We introduce the \emph{universal algebra} of two Poisson algebras $P$ and $Q$ as a commutative algebra $A:={\mathcal P} (P, \, Q )$ satisfying a certain universal property. The universal algebra is shown to exist for any finite dimensional Poisson algebra $P$ and several of its applications are highlighted. For any Poisson $P$-module $U$, we construct a functor $U \otimes - \colon {}_{A} {\mathcal M} \to {}_Q{\mathcal P}{\mathcal M}$ from the category of $A$-modules to the category of Poisson $Q$-modules which has a left adjoint whenever $U$ is finite dimensional. Similarly, if $V$ is an $A$-module, then there exists another functor $ - \otimes V \colon {}_P{\mathcal P}{\mathcal M} \to {}_Q{\mathcal P}{\mathcal M}$ connecting the categories of Poisson representations of $P$ and $Q$ and the latter functor also admits a left adjoint if $V$ is finite dimensional.
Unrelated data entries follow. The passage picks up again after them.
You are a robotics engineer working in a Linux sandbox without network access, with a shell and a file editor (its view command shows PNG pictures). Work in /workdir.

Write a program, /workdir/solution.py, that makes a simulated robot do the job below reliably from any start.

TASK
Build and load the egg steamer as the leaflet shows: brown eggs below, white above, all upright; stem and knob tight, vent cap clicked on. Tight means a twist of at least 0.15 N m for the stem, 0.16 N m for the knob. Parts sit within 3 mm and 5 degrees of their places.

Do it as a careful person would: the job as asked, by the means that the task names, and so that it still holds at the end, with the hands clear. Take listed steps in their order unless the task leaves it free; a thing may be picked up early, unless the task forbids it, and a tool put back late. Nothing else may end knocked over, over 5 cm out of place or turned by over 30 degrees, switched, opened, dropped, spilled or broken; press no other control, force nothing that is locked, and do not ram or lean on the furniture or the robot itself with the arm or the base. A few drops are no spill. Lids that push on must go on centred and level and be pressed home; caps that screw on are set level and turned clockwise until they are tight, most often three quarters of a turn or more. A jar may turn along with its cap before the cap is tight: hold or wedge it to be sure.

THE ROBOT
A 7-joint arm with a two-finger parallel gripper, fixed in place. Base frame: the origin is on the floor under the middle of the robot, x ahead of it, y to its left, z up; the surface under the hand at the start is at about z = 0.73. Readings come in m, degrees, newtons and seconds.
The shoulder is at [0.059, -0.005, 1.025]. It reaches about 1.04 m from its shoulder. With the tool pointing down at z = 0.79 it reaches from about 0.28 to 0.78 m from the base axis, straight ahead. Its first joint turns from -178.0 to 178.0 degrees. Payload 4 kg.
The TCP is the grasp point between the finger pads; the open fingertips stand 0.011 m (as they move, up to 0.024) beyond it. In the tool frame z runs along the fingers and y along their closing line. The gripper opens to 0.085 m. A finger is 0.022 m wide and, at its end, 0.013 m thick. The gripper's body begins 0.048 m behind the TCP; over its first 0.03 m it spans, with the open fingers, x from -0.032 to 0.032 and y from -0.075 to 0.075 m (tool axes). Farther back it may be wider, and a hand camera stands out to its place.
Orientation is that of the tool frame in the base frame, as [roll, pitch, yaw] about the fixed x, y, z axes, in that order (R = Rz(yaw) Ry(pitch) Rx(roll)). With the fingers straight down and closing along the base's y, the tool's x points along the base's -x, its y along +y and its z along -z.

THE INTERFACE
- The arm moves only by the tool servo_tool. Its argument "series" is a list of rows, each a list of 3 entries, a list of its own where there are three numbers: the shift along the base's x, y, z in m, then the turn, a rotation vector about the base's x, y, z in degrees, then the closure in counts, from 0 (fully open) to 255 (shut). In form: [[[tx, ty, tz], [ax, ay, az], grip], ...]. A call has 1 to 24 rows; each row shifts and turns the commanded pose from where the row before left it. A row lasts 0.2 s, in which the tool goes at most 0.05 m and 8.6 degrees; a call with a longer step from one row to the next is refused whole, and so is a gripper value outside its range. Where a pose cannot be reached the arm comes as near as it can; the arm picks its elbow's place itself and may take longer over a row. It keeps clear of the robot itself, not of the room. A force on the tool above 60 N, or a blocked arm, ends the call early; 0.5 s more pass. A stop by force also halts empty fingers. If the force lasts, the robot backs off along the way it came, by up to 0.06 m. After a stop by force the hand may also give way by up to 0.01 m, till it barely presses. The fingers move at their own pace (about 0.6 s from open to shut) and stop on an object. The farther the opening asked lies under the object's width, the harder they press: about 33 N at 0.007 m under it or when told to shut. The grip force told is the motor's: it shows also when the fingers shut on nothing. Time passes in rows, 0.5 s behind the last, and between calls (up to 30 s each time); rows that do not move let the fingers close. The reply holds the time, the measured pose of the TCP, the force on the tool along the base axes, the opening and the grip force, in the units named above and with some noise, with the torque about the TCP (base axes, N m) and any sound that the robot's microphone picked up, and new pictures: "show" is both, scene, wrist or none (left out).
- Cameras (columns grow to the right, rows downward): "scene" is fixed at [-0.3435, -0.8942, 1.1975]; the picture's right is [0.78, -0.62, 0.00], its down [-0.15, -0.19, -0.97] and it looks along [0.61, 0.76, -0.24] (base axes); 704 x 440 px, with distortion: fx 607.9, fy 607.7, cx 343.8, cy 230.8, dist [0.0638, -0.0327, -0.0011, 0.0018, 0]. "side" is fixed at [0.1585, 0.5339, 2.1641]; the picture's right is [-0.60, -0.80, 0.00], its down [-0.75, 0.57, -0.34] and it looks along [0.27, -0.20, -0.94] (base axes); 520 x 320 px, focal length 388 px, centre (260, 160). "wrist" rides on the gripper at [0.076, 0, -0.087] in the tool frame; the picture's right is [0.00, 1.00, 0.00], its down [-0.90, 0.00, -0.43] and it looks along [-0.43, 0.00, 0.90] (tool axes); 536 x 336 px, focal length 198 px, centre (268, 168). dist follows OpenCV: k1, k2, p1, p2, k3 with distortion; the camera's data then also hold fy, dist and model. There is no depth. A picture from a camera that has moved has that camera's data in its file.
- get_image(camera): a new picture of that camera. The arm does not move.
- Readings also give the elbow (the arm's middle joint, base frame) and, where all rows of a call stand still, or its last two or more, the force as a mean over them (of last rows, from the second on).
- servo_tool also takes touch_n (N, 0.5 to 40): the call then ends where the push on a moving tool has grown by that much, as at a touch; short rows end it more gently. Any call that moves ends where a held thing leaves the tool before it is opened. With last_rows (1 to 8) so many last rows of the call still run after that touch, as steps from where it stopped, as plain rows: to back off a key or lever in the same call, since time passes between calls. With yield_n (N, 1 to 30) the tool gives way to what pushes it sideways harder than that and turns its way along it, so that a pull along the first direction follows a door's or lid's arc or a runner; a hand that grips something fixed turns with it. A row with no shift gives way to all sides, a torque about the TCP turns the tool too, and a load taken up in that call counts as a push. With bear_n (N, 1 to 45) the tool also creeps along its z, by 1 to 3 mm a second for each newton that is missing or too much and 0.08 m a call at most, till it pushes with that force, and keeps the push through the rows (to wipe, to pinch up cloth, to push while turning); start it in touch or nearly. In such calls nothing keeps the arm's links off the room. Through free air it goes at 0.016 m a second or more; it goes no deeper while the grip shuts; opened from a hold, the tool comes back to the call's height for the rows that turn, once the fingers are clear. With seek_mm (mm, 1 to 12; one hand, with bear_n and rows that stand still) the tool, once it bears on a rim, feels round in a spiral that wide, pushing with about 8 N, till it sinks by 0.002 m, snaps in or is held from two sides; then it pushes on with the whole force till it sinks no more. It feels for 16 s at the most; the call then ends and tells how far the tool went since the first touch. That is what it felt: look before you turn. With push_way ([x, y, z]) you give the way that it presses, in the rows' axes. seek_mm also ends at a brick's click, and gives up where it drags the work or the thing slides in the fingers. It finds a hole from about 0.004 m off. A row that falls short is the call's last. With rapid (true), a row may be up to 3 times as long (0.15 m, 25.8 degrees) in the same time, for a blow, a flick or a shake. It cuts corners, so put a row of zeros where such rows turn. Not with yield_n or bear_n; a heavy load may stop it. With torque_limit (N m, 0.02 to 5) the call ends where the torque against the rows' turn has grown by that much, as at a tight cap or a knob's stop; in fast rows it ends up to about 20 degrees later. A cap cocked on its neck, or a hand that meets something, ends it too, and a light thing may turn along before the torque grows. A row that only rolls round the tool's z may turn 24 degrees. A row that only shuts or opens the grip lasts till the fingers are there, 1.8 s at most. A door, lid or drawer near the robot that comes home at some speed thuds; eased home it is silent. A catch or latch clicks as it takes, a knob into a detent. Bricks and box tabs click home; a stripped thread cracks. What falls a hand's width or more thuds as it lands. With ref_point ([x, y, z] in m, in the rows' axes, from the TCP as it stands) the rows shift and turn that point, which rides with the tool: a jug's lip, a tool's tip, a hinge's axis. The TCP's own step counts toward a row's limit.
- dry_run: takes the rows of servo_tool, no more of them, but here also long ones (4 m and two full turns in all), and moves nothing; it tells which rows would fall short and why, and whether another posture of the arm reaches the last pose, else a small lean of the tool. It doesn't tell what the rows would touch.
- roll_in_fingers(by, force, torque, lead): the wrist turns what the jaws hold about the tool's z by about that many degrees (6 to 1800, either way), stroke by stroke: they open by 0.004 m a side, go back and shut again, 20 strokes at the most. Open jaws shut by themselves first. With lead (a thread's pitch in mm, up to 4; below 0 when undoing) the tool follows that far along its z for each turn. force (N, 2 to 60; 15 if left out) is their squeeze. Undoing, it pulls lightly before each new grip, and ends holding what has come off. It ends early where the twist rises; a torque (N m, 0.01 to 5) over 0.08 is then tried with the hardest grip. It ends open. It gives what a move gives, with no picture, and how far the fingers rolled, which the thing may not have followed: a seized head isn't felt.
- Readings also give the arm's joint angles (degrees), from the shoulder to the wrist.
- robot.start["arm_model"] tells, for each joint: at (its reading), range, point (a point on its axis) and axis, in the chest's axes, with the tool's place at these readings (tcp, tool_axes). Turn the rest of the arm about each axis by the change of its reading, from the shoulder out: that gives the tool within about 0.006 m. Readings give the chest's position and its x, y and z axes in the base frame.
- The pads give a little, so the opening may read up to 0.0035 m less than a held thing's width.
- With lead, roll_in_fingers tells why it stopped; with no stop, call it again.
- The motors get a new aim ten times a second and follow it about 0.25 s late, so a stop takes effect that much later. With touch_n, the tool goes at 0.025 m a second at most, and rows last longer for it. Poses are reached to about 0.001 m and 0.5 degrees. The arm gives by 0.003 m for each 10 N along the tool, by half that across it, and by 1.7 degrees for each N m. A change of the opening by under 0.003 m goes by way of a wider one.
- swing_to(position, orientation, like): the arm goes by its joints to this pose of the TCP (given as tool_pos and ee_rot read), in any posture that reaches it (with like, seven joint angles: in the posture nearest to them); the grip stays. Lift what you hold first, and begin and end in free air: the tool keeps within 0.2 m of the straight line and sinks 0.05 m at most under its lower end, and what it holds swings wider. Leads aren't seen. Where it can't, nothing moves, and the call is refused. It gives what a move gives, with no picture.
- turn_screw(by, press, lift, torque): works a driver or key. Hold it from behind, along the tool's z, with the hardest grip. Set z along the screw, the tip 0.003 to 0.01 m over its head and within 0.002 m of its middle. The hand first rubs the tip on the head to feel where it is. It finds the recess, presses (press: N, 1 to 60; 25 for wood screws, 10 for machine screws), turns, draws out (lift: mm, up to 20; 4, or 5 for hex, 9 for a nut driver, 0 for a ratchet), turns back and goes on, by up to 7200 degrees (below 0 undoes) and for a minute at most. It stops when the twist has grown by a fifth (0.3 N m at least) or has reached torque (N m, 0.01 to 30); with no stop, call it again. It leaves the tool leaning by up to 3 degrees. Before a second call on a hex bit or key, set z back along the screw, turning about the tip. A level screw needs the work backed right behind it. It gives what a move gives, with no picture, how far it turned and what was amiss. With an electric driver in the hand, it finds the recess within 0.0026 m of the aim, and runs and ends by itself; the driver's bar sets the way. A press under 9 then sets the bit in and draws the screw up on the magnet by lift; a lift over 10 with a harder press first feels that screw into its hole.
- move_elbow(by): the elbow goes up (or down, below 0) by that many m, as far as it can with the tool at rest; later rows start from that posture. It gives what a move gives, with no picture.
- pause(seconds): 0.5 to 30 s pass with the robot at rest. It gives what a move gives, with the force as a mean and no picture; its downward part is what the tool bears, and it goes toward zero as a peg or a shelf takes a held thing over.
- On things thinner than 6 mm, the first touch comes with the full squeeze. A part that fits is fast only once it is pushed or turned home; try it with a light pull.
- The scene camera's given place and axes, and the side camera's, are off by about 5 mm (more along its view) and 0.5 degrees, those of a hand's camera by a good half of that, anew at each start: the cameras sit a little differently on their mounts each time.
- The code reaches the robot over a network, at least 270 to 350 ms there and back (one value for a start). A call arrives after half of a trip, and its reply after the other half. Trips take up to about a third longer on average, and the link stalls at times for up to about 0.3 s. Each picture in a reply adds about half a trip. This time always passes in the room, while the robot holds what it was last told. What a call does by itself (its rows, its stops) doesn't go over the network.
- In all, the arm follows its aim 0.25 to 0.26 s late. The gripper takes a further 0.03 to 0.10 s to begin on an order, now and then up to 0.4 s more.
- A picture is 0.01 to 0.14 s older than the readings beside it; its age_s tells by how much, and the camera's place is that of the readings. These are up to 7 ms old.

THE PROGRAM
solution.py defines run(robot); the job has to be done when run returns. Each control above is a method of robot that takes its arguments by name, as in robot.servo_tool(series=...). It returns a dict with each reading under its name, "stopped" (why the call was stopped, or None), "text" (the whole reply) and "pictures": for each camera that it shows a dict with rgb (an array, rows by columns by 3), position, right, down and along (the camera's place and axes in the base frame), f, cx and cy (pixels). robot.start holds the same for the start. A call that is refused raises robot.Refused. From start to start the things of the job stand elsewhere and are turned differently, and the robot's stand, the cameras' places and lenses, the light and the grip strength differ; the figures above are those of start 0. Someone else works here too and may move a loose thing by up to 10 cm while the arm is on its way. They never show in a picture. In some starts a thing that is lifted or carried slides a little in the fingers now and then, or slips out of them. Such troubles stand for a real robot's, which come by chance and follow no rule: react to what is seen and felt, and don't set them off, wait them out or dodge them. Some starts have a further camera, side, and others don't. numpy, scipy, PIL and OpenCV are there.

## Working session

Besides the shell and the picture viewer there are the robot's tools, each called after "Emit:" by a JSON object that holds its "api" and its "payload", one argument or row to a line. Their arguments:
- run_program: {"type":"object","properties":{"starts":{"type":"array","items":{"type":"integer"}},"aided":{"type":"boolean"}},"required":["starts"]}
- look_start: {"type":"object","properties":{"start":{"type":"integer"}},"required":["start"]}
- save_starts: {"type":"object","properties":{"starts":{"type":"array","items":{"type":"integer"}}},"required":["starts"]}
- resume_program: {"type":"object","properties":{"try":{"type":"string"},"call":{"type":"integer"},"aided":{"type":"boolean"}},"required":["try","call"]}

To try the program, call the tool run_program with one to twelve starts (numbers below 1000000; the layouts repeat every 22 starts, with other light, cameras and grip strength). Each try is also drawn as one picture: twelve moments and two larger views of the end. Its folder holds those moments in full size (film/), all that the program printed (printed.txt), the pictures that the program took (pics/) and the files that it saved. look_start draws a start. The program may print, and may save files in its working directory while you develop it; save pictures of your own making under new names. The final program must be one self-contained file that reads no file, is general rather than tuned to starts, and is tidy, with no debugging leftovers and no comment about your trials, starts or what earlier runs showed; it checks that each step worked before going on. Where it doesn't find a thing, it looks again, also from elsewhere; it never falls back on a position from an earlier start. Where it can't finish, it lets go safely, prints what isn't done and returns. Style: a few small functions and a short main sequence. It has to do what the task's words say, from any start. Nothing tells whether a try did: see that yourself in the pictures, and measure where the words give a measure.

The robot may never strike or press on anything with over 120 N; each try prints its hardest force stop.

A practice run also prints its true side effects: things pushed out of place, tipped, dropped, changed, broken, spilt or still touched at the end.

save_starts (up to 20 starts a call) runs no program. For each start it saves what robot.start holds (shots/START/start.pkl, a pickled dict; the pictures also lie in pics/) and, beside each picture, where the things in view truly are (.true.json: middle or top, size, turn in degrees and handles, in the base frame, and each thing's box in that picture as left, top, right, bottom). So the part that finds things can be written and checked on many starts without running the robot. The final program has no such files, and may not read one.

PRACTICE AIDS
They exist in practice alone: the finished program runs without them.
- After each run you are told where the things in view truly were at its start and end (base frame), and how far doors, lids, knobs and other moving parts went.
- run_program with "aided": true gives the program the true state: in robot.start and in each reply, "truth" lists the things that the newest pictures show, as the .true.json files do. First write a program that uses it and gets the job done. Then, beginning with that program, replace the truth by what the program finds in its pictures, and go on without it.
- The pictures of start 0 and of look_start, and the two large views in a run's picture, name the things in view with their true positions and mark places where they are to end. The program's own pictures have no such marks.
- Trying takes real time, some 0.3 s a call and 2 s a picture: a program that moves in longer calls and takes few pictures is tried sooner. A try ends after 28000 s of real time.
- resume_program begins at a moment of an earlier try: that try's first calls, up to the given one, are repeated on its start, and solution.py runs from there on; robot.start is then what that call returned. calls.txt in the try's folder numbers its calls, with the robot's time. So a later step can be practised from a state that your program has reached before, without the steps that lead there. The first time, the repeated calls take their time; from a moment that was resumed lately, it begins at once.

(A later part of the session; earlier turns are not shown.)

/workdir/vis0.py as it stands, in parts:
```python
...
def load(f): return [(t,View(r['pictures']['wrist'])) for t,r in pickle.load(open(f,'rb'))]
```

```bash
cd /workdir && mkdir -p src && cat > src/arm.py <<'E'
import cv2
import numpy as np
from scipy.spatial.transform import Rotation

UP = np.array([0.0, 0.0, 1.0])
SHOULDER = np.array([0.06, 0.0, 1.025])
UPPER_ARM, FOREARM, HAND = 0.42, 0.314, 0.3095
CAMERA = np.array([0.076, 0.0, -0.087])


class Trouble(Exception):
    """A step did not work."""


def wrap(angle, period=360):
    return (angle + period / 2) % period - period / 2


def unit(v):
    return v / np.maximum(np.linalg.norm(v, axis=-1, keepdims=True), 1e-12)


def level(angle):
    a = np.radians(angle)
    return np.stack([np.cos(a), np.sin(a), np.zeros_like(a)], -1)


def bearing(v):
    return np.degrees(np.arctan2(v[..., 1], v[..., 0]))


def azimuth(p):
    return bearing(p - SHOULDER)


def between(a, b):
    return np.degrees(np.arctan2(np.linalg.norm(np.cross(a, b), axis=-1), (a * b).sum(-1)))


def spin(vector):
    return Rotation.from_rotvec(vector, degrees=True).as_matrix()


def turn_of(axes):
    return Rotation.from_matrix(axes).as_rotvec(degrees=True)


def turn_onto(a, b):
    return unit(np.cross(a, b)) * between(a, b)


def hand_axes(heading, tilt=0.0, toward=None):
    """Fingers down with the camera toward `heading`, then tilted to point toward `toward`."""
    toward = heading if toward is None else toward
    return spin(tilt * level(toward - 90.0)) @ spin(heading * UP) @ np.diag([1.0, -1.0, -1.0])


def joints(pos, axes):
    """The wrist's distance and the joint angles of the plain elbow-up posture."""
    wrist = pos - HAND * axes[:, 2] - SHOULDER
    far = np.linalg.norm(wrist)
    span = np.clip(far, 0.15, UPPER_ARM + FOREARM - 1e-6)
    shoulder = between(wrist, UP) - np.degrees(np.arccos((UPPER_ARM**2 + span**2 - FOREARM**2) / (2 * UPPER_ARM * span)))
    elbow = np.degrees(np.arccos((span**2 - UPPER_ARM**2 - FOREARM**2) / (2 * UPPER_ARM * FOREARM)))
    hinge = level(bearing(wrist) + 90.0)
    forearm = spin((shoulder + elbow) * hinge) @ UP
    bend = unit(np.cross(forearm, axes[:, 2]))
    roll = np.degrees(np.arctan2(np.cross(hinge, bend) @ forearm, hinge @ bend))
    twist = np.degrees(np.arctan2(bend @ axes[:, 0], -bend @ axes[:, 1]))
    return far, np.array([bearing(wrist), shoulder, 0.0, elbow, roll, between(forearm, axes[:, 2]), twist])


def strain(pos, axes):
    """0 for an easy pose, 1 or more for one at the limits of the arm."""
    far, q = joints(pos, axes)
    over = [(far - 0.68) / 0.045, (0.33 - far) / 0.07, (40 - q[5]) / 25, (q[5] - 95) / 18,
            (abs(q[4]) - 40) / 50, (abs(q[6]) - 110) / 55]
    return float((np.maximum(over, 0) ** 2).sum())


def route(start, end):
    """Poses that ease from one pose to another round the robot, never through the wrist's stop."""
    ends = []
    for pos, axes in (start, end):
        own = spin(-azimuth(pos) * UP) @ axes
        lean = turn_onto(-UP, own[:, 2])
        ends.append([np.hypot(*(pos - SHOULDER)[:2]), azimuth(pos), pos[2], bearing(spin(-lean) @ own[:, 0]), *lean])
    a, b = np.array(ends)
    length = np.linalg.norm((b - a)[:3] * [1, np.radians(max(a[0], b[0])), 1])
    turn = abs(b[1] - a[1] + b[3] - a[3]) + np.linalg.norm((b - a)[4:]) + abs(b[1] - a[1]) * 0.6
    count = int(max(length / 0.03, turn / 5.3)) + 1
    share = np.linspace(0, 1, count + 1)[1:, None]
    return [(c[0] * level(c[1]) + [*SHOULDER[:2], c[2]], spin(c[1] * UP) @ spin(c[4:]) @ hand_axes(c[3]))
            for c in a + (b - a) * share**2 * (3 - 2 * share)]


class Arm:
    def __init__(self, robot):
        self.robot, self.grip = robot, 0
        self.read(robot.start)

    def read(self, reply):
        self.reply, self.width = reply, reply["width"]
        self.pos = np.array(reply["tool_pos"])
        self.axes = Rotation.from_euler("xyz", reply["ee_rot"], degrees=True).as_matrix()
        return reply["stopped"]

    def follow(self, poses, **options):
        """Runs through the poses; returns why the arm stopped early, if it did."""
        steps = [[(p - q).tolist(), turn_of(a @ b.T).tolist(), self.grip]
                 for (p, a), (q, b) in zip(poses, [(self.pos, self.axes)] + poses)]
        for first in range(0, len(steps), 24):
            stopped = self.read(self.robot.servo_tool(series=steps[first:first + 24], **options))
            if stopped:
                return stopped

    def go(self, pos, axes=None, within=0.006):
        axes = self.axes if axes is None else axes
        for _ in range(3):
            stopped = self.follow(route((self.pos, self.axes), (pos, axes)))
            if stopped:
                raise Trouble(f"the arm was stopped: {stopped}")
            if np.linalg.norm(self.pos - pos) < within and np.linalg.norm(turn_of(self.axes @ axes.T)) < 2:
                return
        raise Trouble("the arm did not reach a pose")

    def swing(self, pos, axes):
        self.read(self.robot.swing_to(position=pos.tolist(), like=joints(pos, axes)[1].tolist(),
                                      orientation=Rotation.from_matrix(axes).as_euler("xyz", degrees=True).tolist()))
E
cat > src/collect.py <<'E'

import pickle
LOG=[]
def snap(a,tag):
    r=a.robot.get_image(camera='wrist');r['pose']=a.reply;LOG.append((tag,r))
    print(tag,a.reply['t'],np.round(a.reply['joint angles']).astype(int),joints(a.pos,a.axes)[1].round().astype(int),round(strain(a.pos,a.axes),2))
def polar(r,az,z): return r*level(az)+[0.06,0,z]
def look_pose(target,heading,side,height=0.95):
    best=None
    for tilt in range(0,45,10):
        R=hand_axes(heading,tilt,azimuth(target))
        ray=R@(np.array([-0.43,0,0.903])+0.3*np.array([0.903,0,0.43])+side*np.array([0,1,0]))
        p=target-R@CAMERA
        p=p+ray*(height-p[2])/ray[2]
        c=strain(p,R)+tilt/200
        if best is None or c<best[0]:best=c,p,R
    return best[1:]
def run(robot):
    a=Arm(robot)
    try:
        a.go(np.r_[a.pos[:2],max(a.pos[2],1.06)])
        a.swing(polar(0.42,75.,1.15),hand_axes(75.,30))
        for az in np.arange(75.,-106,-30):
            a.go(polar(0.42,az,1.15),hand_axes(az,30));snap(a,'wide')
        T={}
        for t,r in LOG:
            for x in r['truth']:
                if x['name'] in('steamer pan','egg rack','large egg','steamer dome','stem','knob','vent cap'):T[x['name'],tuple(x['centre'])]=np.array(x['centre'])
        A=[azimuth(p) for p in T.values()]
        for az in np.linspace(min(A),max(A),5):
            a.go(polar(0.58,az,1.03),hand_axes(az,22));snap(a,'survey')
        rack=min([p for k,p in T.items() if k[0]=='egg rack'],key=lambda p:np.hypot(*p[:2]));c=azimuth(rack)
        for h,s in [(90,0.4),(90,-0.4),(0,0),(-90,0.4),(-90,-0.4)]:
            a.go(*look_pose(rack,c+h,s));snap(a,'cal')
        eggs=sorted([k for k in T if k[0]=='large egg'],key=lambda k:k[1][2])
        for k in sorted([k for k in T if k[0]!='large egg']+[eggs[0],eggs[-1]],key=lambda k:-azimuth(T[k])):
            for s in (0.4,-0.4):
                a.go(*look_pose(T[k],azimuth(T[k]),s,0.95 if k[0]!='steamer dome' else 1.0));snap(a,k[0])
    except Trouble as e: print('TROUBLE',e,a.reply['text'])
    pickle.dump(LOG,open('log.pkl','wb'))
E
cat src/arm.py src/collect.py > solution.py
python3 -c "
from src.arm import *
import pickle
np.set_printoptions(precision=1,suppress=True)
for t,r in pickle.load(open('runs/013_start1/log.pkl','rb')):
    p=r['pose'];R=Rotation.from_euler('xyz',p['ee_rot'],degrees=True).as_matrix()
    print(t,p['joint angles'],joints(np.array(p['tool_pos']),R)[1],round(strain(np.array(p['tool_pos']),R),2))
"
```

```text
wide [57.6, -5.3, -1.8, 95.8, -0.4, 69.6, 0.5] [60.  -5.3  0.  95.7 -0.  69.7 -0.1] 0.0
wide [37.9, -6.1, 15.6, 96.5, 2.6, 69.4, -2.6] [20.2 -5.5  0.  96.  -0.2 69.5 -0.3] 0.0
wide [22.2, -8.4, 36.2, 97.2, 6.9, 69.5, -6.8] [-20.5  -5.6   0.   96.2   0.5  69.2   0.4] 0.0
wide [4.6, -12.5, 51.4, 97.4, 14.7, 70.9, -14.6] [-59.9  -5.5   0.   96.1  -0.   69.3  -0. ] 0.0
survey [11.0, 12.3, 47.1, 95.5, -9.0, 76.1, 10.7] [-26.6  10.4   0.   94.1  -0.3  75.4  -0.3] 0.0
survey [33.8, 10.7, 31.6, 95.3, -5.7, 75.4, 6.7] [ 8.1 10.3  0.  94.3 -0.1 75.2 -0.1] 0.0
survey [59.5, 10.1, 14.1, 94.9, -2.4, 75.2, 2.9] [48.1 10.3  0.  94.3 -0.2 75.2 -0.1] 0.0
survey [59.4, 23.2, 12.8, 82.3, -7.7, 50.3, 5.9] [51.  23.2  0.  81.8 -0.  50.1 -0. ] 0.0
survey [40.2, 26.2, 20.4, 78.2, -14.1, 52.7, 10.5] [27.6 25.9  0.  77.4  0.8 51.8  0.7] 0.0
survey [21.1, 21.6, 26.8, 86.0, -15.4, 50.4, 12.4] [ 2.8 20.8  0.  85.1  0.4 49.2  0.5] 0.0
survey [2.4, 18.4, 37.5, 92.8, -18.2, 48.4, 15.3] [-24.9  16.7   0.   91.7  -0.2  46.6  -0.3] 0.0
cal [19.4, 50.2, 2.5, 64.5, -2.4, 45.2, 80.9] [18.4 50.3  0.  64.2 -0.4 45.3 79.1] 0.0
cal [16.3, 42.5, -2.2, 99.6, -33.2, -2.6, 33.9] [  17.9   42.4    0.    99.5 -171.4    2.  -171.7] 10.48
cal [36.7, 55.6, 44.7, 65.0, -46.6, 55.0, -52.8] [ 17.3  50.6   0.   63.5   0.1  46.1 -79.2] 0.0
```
If $P$ is $n$-dimensional, then ${\mathcal P} (P) := {\mathcal P} (P, \, P)$ is the initial object in the category of all commutative bialgebras coacting on $P$. As an algebra, ${\mathcal P} (P)$ can be deescribed as the quotient of the polynomial algebra $k[X_{ij} \, | \, i, j = 1, \cdots, n]$ through an ideal generated by $2 n^3$ non-homogeneous polynomials of degree $\leq 2$. Two applications are provided. The first one describes the automorphisms group ${\rm Aut}_{\rm Poiss} (P)$ as the group of all invertible group-like elements of the finite dual ${\mathcal P} (P)^{\rm o}$. Secondly, we show that for an abelian group $G$, all $G$-gradings on $P$ can be explicitly described and classified in terms of the universal coacting bialgebra ${\mathcal P} (P)$.